II. Imagine Photography Exploration (10 min)
Step 1:
Project the following photograph from Imagine:
Palestinians flee attack. Up to 1,500 Palestinians died in the Karantina massacre (an incident within the larger Lebanese civil war) by Christian Falangist gunmen. Beirut, Lebanon, 1976.
Credit: Don McCullin, Unreasonable Behaviour: The Updated Autobiography, London: Jonathan Cape, 2015
Step 2:
Examine the photograph above taken by Don McCullin during the Karantina massacre by Christian Falangist gunmen in Beirut, Lebanon, 1976. In 1976 a Christian militia attacked and evicted the Palestinian refugee population, killing 1,500, in what became known as the Karantina massacre. Think about the following:
● What do you notice?
● What questions do you have?
● For what or whom in this photograph do you feel empathy for or about?
III. Imagine excerpt by Robin Wright & Identity Activity (10 min)
Step 1:
Now, read the following excerpt from Imagine by Robin Wright to provide some context for the protracted and ongoing conflict in Lebanon:
“The 15-year conflict in Lebanon actually featured many wars. It erupted, on April 13, 1975, in a hail of bullets fired by a Christian militia and Palestinian gunmen in tit-for-tat ambushes. Most of the first victims were civilians shot while standing in front of a church or riding on a public bus. The war in the little Levantine country, which is about the size of Connecticut, eventually spilled across borders, then continents. More than a dozen local militias and the armies or interests of foreign governments on four continents were sucked into the strife. Like most conflicts, it proved easier to start than to stop.

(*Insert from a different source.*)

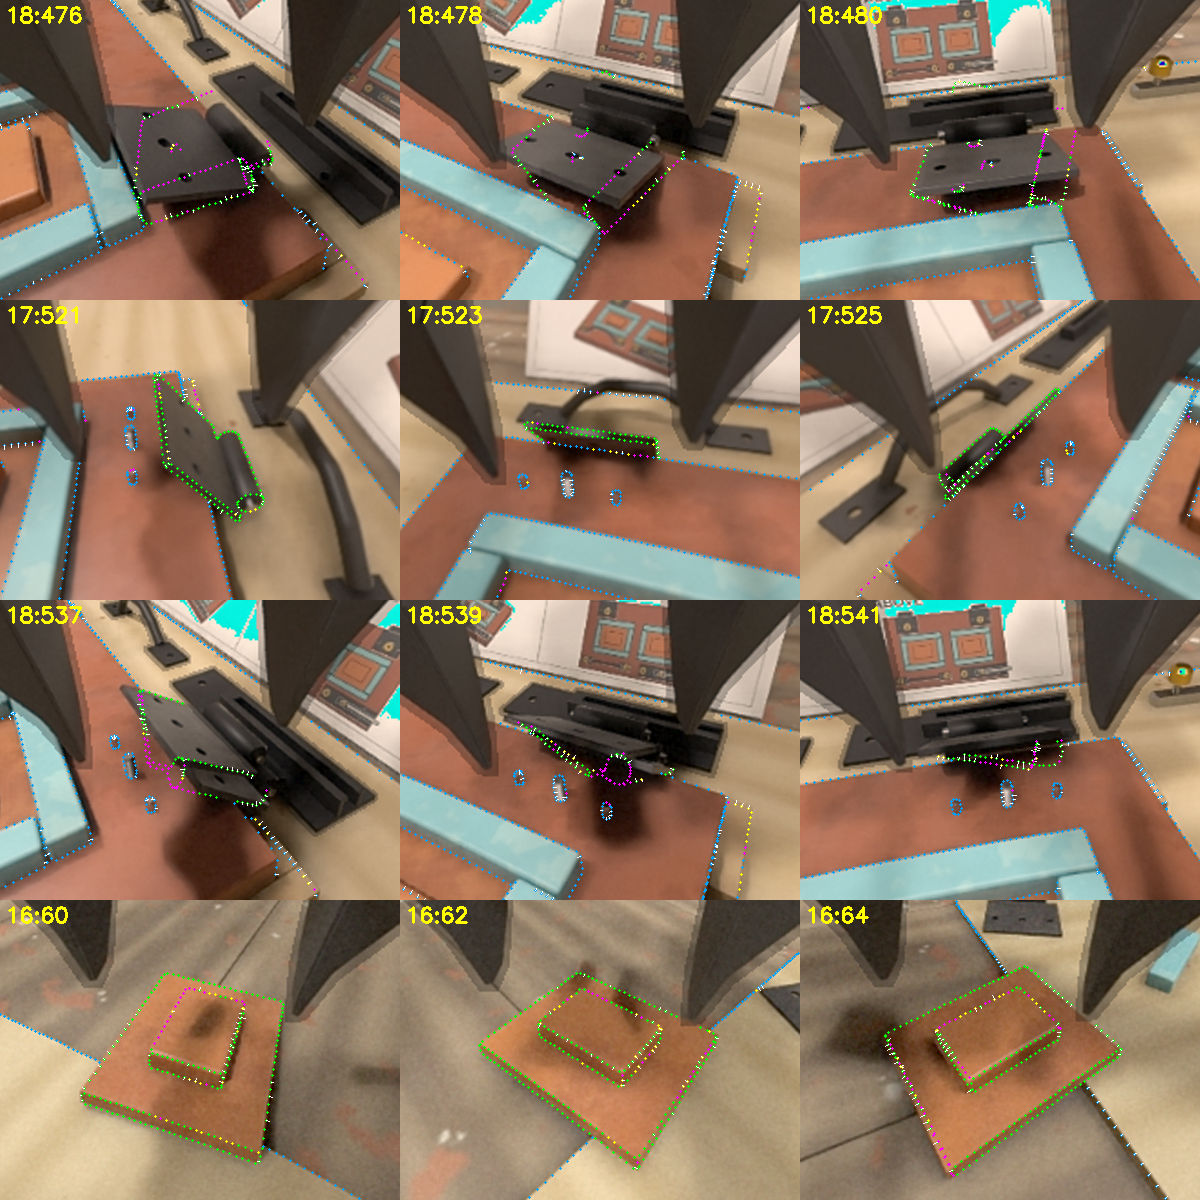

The war had many messy layers. Among them, Christians were pitted against Muslims, Palestinians against Israelis, America’s Marines against Iran’s proxies, the West against the East, fascists against socialists, devout believers against stoic atheists. Over time, alliances fluctuated, enemies flipped. The war was full of contradictions. At some point, every major sect also fought its own brethren—just as bloodily—for turf or power. Lebanon’s graveyards (and some backyards) were filled with more than 100,000 war dead. A million people, roughly a quarter of the population, were displaced. As the economy deteriorated, Lebanon became the pirating capital of the world. The nation’s infrastructure—the electricity grid, water supply, and sewage system—collapsed in disrepair; it still hadn’t recovered three decades later.”
Step 2:
In the above excerpt we can see how identity politics create division and othering, while not only prohibiting peace, but fostering conflict and violence. While having certain identifying features to our lives is necessary to create a sense of community, we must be diligent not to allow those distinctive features of our identities to become weaponized as a means to otherize those outside of our cultural, religious, or ethnic norm.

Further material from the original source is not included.